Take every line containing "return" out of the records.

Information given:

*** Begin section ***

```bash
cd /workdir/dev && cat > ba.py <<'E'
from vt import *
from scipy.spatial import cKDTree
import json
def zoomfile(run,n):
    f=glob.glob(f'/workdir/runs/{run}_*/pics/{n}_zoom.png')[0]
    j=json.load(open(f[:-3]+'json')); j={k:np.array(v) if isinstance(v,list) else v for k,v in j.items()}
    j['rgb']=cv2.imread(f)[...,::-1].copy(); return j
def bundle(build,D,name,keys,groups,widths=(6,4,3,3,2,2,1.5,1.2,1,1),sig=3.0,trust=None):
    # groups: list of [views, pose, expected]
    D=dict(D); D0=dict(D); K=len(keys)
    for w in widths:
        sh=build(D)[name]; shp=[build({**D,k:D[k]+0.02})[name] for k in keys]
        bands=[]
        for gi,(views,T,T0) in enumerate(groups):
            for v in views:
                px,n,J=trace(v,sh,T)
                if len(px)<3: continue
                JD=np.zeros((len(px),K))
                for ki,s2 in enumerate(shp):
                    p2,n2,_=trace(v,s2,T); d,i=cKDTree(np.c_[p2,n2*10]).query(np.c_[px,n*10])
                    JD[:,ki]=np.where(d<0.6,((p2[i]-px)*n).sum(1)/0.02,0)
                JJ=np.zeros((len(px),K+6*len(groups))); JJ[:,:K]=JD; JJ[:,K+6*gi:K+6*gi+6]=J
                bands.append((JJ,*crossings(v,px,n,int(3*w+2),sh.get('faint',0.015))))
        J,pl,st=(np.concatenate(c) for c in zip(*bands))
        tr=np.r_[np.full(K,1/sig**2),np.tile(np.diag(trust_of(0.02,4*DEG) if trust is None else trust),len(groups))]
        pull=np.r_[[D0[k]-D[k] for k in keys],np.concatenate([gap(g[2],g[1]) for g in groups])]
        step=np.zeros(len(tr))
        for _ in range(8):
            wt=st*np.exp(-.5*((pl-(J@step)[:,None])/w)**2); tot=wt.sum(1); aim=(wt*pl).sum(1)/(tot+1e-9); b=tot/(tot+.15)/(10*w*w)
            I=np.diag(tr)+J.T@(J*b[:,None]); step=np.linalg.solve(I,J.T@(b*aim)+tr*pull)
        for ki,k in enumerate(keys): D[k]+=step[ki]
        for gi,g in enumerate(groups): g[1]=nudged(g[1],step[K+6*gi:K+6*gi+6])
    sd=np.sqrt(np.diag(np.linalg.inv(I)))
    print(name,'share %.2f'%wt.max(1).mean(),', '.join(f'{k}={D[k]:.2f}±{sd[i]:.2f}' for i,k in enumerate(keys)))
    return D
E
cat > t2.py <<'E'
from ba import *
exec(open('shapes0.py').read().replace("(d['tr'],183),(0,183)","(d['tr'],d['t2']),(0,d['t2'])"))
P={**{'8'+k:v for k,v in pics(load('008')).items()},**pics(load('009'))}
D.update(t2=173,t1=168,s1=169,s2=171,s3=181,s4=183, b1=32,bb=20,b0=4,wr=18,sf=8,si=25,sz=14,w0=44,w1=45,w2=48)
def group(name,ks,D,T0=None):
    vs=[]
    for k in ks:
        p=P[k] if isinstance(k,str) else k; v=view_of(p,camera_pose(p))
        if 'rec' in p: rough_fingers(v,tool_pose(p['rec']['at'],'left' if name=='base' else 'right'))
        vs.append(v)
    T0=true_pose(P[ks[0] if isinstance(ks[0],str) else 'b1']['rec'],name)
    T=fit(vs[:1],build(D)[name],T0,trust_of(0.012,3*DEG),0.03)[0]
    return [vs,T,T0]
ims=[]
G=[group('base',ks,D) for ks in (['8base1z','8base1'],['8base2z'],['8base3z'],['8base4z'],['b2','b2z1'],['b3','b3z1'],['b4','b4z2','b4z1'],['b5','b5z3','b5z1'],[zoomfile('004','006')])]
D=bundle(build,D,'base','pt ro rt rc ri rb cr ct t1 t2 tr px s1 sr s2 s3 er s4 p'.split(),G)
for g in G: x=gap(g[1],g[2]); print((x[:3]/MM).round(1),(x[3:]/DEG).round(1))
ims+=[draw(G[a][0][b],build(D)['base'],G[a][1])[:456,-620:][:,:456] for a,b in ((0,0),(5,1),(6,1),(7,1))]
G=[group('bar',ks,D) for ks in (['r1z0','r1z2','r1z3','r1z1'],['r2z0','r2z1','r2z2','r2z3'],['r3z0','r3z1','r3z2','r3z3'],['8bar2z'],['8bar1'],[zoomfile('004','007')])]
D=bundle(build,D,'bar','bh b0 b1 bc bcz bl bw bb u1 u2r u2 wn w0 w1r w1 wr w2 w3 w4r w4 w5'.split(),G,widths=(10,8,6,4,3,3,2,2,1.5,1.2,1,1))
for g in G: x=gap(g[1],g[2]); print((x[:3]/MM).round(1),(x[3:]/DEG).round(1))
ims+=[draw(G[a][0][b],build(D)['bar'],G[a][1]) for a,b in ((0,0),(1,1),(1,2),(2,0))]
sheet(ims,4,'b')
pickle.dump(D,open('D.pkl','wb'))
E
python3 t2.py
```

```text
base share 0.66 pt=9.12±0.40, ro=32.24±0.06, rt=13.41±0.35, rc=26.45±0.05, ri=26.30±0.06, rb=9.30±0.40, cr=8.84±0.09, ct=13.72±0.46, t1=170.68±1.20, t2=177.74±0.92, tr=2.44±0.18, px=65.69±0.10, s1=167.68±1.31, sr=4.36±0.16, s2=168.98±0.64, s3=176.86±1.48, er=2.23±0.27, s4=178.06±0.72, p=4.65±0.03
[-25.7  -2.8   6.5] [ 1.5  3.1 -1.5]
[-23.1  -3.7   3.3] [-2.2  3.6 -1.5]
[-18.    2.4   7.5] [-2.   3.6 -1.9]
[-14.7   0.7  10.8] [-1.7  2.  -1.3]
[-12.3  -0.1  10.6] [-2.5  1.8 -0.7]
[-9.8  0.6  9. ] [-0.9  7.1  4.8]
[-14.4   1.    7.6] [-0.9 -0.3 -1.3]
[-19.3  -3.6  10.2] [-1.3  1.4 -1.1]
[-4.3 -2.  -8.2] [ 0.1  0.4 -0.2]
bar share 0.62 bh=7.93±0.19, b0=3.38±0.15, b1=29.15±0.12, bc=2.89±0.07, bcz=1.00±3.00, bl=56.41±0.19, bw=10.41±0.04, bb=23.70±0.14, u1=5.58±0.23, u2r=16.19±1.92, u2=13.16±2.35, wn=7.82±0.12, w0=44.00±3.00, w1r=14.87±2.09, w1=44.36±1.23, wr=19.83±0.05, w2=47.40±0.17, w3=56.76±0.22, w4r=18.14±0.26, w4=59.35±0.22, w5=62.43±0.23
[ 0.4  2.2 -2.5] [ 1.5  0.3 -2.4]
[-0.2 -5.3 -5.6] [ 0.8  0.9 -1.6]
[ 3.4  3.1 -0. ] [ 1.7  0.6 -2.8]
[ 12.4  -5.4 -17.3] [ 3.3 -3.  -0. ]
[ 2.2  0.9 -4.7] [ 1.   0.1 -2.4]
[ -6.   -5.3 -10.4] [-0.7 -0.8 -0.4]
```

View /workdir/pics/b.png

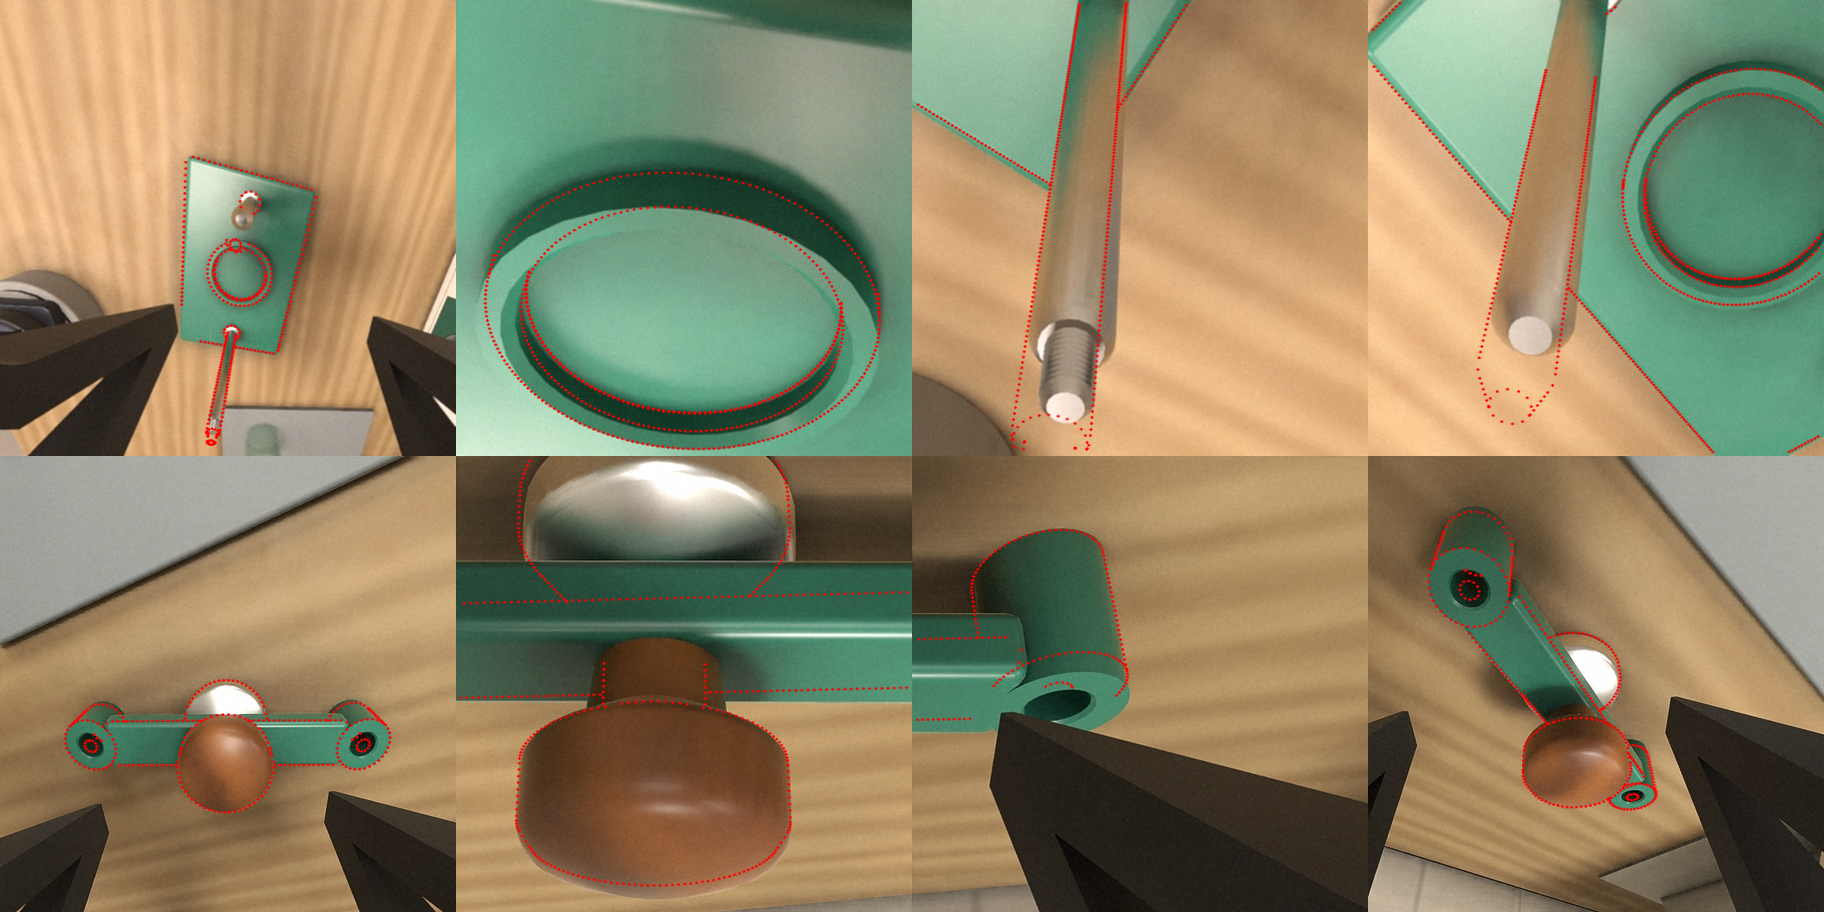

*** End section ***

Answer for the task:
    j['rgb']=cv2.imread(f)[...,::-1].copy(); return j
    return D
    return [vs,T,T0]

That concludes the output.